Trump was originally supposed to hold a "major press conference" Thursday to reveal how he would address the conflicts of interest, but he decided to postpone it until next month. His staff said dealing with the issue involved complex legal issues and Trump needed time to iron out the details.

Although Trump didn't refer to it directly in his tweet, Vanity Fair's website on Tuesday published a rough review of Trump Grill, located in the lobby of Trump Tower in Manhattan. The article, by politics and media writer Tina Nguyen, was headlined, "Trump Grill could be the worst restaurant in America."

Nguyen lambasted the restaurant for its tacky decor and indifferent menu.

Among the foods served, she wrote, was a short-rib burger "molded into a sad little meat thing, sitting in the center of a massive, rapidly staling brioche bun, hiding its shame under a slice of melted orange cheese. It came with overcooked woody batons called 'fries'—how can someone mess up fries?—and ketchup masquerading as Heinz. If the cheeseburger is a quintessential part of America's identity, Trump's pledge to 'make America great again' suddenly appeared not very promising."

She was no less critical of the way the restaurant looked:

"The restaurant features a stingy number of French-ish paintings that look as though they were bought from Home Goods. Wall-sized mirrors serve to make the place look much bigger than it actually is. The bathrooms transport diners to the experience of desperately searching for toilet paper at a Venezuelan grocery store."

Trump has had a long-running feud with Carter, co-creator of the satirical magazine Spy, which once got under the real estate developer's skin by calling him a "short-fingered vulgarian."

As Carter explained to NPR's David Folkenflik in March:

"He'll send me pictures, tear sheets from magazines, and he did it as recently as April. With a gold sharpie, he'll circle his fingers and in his handwriting say, see, not so short. And this April when he sent me one, I should have held onto the thing. But I sent it right back by messenger with a note stapled at the top saying, actually, quite short. And I know it just gives him absolute fits. And now that it's become sort of part of the whole campaign rhetoric, I'm sure he wants to just kill me with those — with those little hands."

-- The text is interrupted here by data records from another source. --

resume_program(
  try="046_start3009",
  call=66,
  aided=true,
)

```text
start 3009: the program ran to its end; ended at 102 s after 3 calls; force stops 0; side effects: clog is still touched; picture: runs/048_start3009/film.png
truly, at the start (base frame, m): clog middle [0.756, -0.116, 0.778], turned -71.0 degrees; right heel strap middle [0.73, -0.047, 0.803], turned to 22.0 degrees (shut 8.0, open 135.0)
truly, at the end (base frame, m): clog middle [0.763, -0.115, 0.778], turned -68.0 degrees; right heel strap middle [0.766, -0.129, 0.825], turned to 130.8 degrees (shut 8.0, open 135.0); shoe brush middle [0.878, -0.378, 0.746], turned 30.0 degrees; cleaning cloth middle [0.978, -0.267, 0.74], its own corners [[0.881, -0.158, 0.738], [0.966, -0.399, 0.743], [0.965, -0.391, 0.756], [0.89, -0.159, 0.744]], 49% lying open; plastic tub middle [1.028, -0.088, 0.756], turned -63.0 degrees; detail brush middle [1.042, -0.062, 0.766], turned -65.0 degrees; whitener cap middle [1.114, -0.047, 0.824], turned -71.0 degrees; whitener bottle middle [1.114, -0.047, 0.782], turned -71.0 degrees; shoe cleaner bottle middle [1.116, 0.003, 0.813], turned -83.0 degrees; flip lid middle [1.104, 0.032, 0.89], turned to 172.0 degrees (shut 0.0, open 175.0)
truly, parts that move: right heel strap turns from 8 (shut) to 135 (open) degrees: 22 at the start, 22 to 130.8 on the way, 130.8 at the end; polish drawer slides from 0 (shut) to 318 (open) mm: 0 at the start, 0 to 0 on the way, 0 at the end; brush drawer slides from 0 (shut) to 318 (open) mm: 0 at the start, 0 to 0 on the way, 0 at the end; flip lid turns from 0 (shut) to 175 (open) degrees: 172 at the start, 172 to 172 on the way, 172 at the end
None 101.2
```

More recently, the magazine and its editors have regularly lambasted the president-elect.

"Only in America could a man whose staff reportedly took away his Twitter account because he couldn't control himself be given the nuclear codes," Carter wrote after the election.

Trump has a history of using Twitter to lash out at people he disapproves of, including media figures such as CNN's Jeff Zeleny and Katy Tur of NBC.

Joel Kaplan, associate dean for professional graduate studies at Syracuse University's Newhouse School, noted, "If we have learned nothing else from this election, it is that Trump has a long memory for anyone who has ever slighted him."

Kaplan said members of the media "have a lot more to worry about" than Trump's tweets about a top magazine editor.

"Seriously, there is something refreshing about the president of the United States personally going after the media instead of letting his press secretary or vice president do the dirty work," Kaplan wrote, in an email to NPR.

"And members of the media should have thick skin; at least skin as thick as the politicians we tend to skewer on a daily basis."

Copyright 2020 NPR. To see more, visit https://www.npr.org.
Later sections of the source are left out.